ULRICH SEIDL festival dei popoli

Homage to Ulrich Seidl

The Austrian director is one of the most irreverent and controversial authors of 2000s cinema: his beginnings were in the field of documentaries, a form that allowed him to investigate the oddities and obsessions of human beings as if reflected in a convex and deforming mirror. Pursuing a stylistic research capable of combining the distance of the gaze and the proximity of the existences filmed, his approach gradually became more refined and pungent, opening up to avowedly fictional dimensions.

International success arrived with Canicola, a feature film that won him the Grand Jury Prize at the Venice International Film Festival in 2001. He then presented Import/Export (2007), on the depersonalisation of bodies, and in 2012, again in Venice, the first part of a fictional trilogy composed of Paradise: Love, Paradise: Faith and Paradise: Hope, with recurring characters and themes. With In the Basement (2014) he returned to documentary filmmaking, recounting the repressed state of an entire country by means of an investigation into the cellars of Austrians and what is preserved (and hidden) there.

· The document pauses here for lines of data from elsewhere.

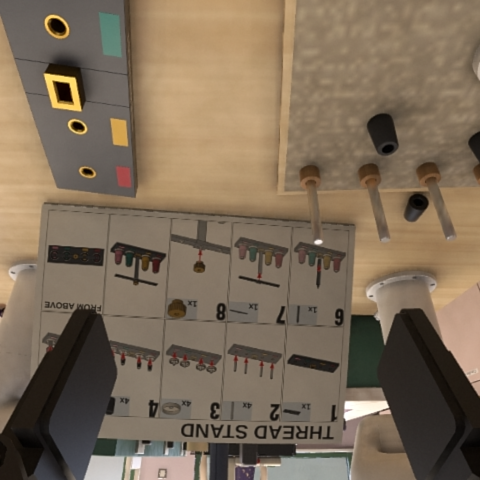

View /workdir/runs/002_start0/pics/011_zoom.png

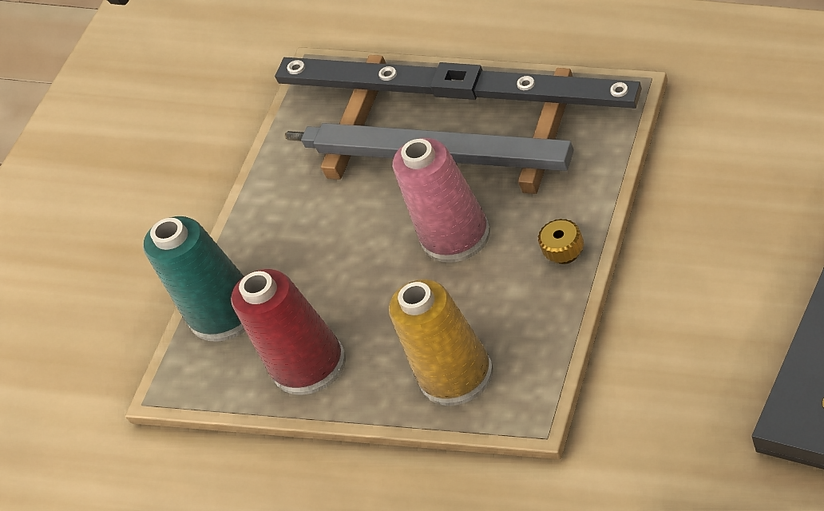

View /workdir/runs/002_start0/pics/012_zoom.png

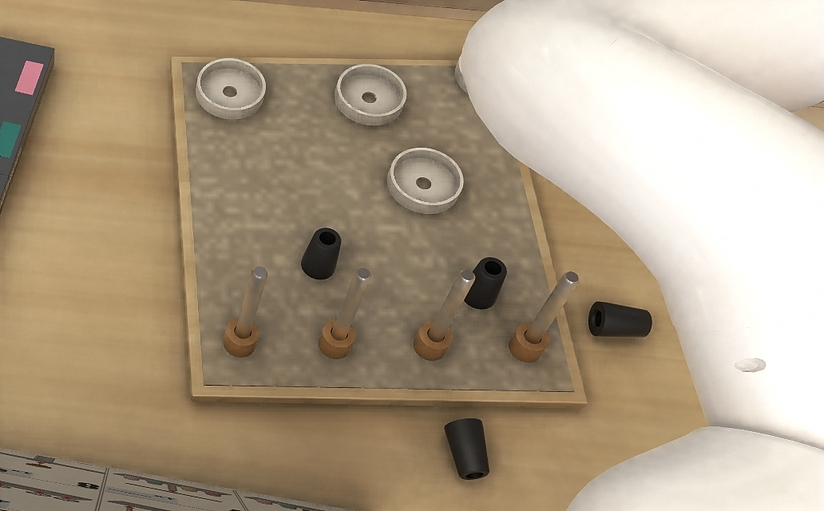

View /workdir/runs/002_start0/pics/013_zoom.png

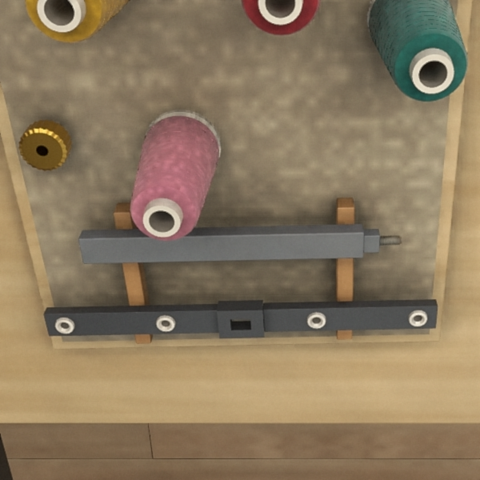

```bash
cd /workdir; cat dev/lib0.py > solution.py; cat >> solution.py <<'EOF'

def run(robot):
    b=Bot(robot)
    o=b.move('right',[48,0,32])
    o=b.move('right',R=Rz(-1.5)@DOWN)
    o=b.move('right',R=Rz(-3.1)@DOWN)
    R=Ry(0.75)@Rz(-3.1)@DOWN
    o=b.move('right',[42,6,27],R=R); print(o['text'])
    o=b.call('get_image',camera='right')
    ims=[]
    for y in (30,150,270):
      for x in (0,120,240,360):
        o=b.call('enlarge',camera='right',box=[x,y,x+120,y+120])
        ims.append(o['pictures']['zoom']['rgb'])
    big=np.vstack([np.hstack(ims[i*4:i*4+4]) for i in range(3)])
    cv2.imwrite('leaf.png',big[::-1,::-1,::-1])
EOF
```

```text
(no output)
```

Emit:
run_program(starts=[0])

The 64th Festival dei Popoli will present the Italian premiere of his latest film Wicked Games Rimini Sparta, a composite film in which the stories of two brothers intertwine between Italy and Romania.

The director will be present at the festival on 5 and 6 November to introduce the film and meet the public in an open masterclass.

Event realised with the support of the Austrian Cultural Forum Rome

WICKED GAMES RIMINI SPARTA

(Austria, Germany, France, 2023, 205')

The tormented lives of two brothers, the children of an elderly parent now suffering from dementia, alternate in Ulrich Seidl's stream-of-consciousness film. In Rimini, the once successful singer Richie Bravo now only performs for an audience of elderly tourists, forced from time to time to prostitute himself and rent out his villa to earn a living. And when his daughter, abandoned at an early age, peeps into his life to demand everything she has been denied, the situation becomes even more complicated. Ewald, on the other hand, lives in Romania, where he works as an industrial technician and leaves his fiancée when some of his hidden impulses take over, to the point that he leaves his job and his woman and moves to the hinterland, where he opens a judo school that could help him quell his inclinations. A poignant work about the absence of mothers and two figures of missed fathers, a sorrowful climax to the cinema of a very lucid observer of our time.